In his posthumously published autobiography, Peel said that he had been raped by an older pupil while at Shrewsbury.[9]

After finishing his National Service in 1959 in the Royal Artillery as a B2 radar operator,[10] he worked as a mill operative at Townhead Mill in Rochdale[11] and travelled home each weekend to Heswall on a scooter borrowed from his sister. Whilst in Rochdale during the week, he stayed in a bed-and-breakfast in the area of Milkstone Road and Drake Street and would develop long-term associations with the town as the years progressed.

Career

United States

In 1960, aged 21, Peel went to the United States to work for a cotton producer who had business dealings with his father.[12] Once this job finished, he took a number of others, including working as a travelling insurance salesman. While in Dallas, Texas, where the insurance company he worked for was based, he conversed with the presidential candidate John F. Kennedy, and his running mate Lyndon B. Johnson, who were touring the city during the 1960 election campaign, and took photographs of them.

Following Kennedy's assassination in November 1963, Peel passed himself off as a reporter for the Liverpool Echo in order to attend the arraignment of Lee Harvey Oswald. He and a friend can be seen in the footage of the 22/23 November midnight press conference at the Dallas Police Department when Oswald was paraded before the media.[13] He later phoned in the story to the Echo.

While working for the insurance company, Peel wrote programs for punched card entry for an IBM 1410 computer (which led to his entry in Who's Who noting him as a former computer programmer), and he got his first radio job, albeit unpaid, working for WRR (AM) in Dallas. There, he presented the second hour of the Monday night programme Kat's Karavan, which was primarily hosted by the American singer and radio personality Jim Lowe. Following this, and as Beatlemania hit the United States, Peel got a job with the Dallas radio station KLIF as the official Beatles correspondent on the strength of his connection to Liverpool. He later worked for KOMA in Oklahoma City, Oklahoma, until 1965 when he moved to KMEN in San Bernardino, California, using the name John Ravencroft to present the breakfast show.[14]

Return to Britain

Peel returned to England in early 1967 and found work with the offshore pirate radio station Radio London. He was offered the midnight-to-two shift, which gradually developed into a programme called The Perfumed Garden (some thought it was named after an erotic book famous at the time – which Peel claimed never to have read). It was on "Big L" that he first adopted the name "John Peel" (the name was suggested by a Radio London secretary) and established himself as a distinctive radio voice.

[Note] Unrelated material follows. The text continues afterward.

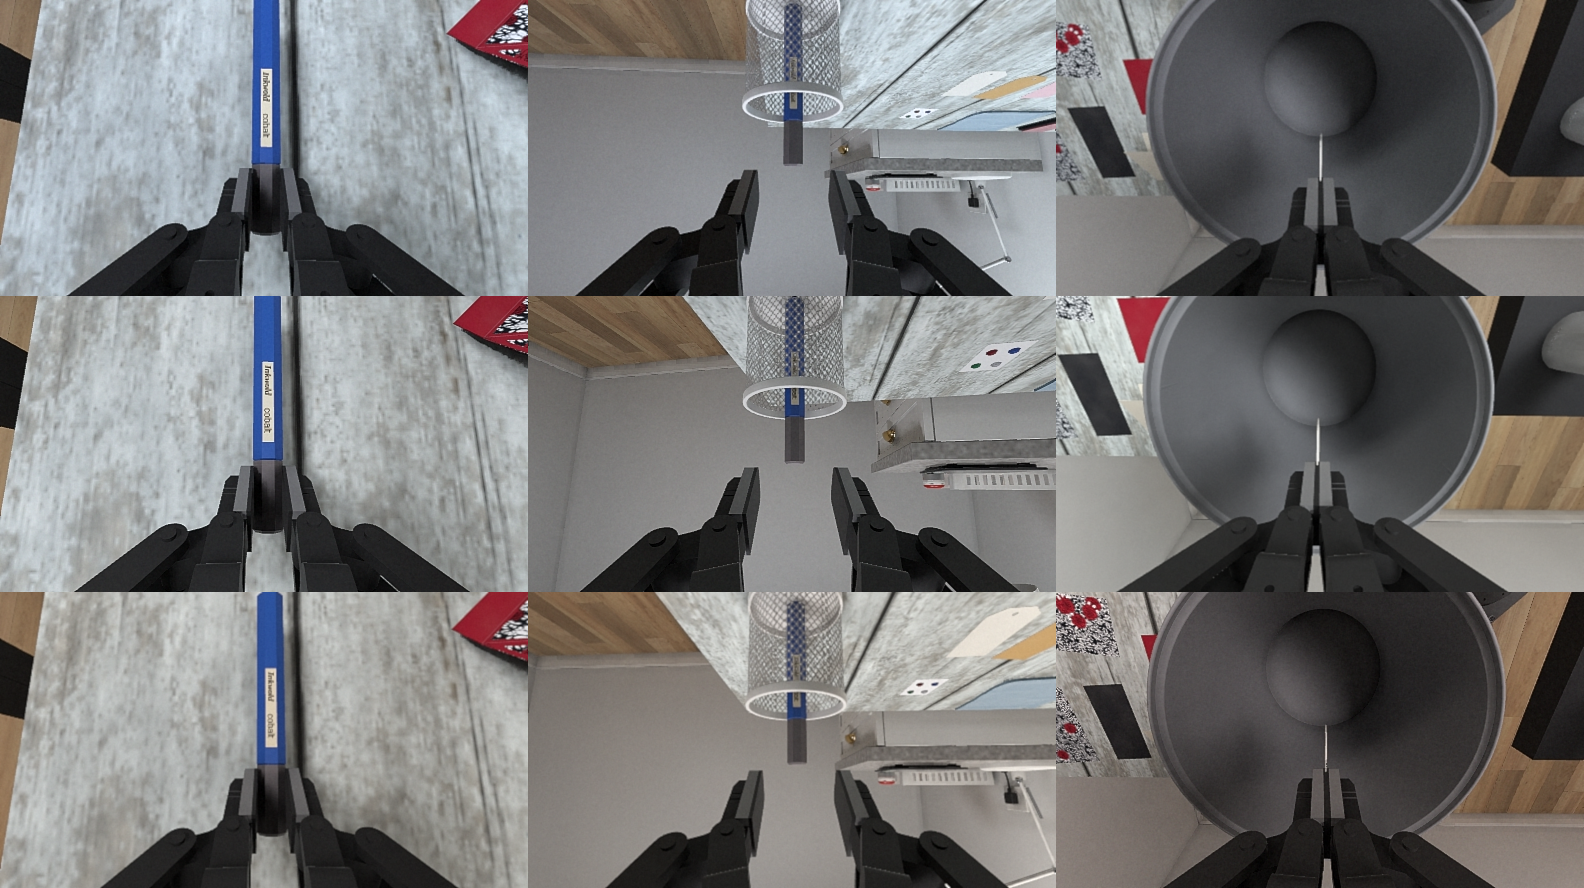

Peel's show was an outlet for the music of the UK underground scene. He played classic blues, folk music and psychedelic rock, with an emphasis on the new music emerging from Los Angeles and San Francisco. As important as the musical content of the programme was the personal – sometimes confessional – tone of Peel's presentation, and the listener participation it engendered. Underground events he had attended during his periods of shore leave, like the UFO Club and "The 14 Hour Technicolor Dream", together with causes célèbres like the drug "busts" of the Rolling Stones and John "Hoppy" Hopkins, were discussed between records. All this was far removed from Radio London's daytime format. Listeners sent Peel letters, poems, and records from their own collections, so that the programme became a vehicle for two-way communication; by the final week of Radio London he was receiving far more mail than any other DJ on the station.[15]

After the closure of Radio London in 1967, Peel wrote a column, The Perfumed Garden, for the underground newspaper the International Times (from autumn 1967 to mid-1969), in which he showed himself to be a committed, if critical, supporter of the ideals of the underground. A Perfumed Garden mailing list was set up by a group of keen listeners, which facilitated contacts and gave rise to numerous small-scale, local arts projects typical of the time, including the poetry magazine Sol.

BBC career

Peel in a record shop in Bochum, Germany

When Radio London closed down on 14 August 1967, John Peel joined the BBC's new pop music station, BBC Radio 1, which began broadcasting the following month. Unlike Big L, Radio 1 was not a full-time station, but a hybrid of recorded music and live studio orchestras. Peel recalled, "I was one of the first lot on Radio 1 and I think it was mainly because ... Radio 1 had no real idea what they were doing so they had to take people off the pirate ships because there wasn't anybody else." Peel presented a programme called Top Gear. At first he was obliged to share presentation duties with other DJs (Pete Drummond and Tommy Vance were among his co-hosts) but in February 1968 he was given sole charge of Top Gear; he continued to present the show until it ended in 1975. Peel played an eclectic mix of the music that caught his attention, which he would continue to do throughout his career.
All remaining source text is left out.